The writer Christopher Albritton discussed them here in his blog http://www.back-to-iraq.com/archives/2004/04/us_pounds_fallujah_fighting_in.php

As for therir being used in urban environments, just what have you seen in our military's actions in Iraq that brings you to the conclusion that they're careful about conserving civilian life?

Yes, I'm sure the JCS have tasked their staffs with several variations on the withdrawal option. Here's hoping it can be orderly, and not a fighting retreat.

Posted by: drtomaso at August 30, 2006 08:40 AM

I think there are two key words here that need to be shouted at the top of our lungs until the mainstream media picks up the story: secret evidence.

Secret-Jesus. Tap-Dancing. Christ-Evidence. Which may or may not have been obtained from torturing some yokel til he told these people what they wanted to hear- you'll never know, 'cause its a secret.

I don't know what's scarier- the fact that Americans (Bush's administration hasnt been deported, yet) are actually putting these policies into action, or that the average american, upon hearing of this, will just nod his head and mutter something about the world changing on 9/11 and fightin' em there so we dont have to fight em here.

Guys- I never served. Thank you all for your sacrifices at the altar of liberty. I'm terribly sorry it appears to have been for nothing.

Posted by: Chuck Cliff at August 31, 2006 12:15 AM

Secret trials, secret evidence, secrect sentences, secret prisons and prisoners -- Jesus H P C!

I did a post not so long ago about a Prisoner With No Name and had my doubts that I had gone a bit over the top -- said doubts have now been thrown over my left shoulder.
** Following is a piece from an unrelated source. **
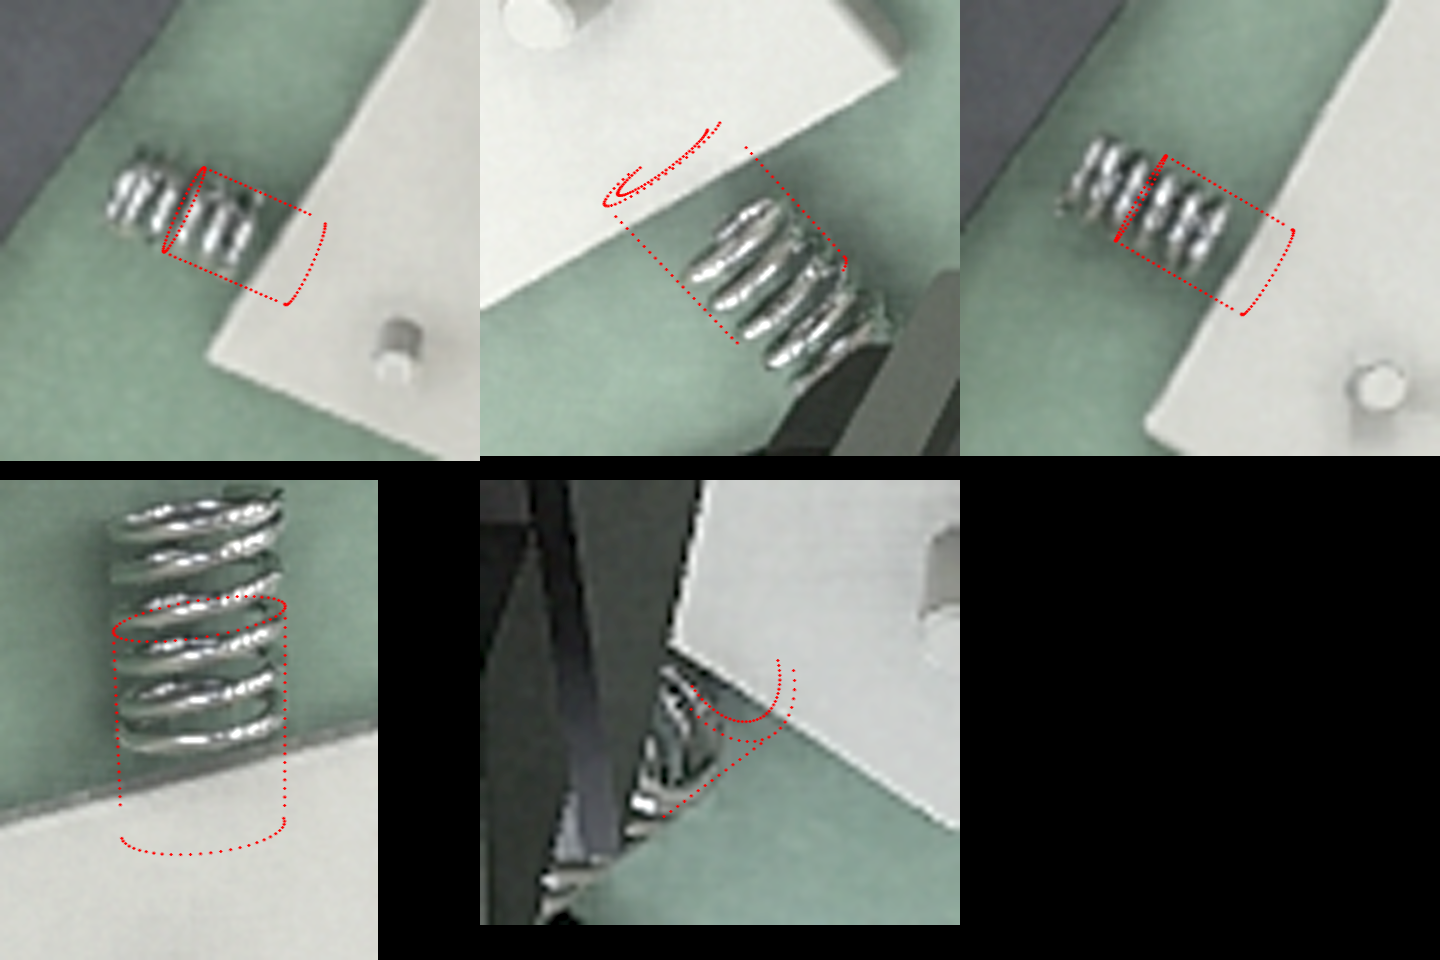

But lets's look at the bright side!!!

Bush has shown that maybe he actually has read some of thos 65 books they were talking about -- and one of them must be Kafka -- the Trial, I guess.

Posted by: Lurch at August 31, 2006 10:12 AM

You know, Chuck, you're right. The Trial is a possibility.

The Prisoner With No Name reminds me of that terrific TV series starring Patrick McGoohan.which posed such fascinating ethical and philosophical questions.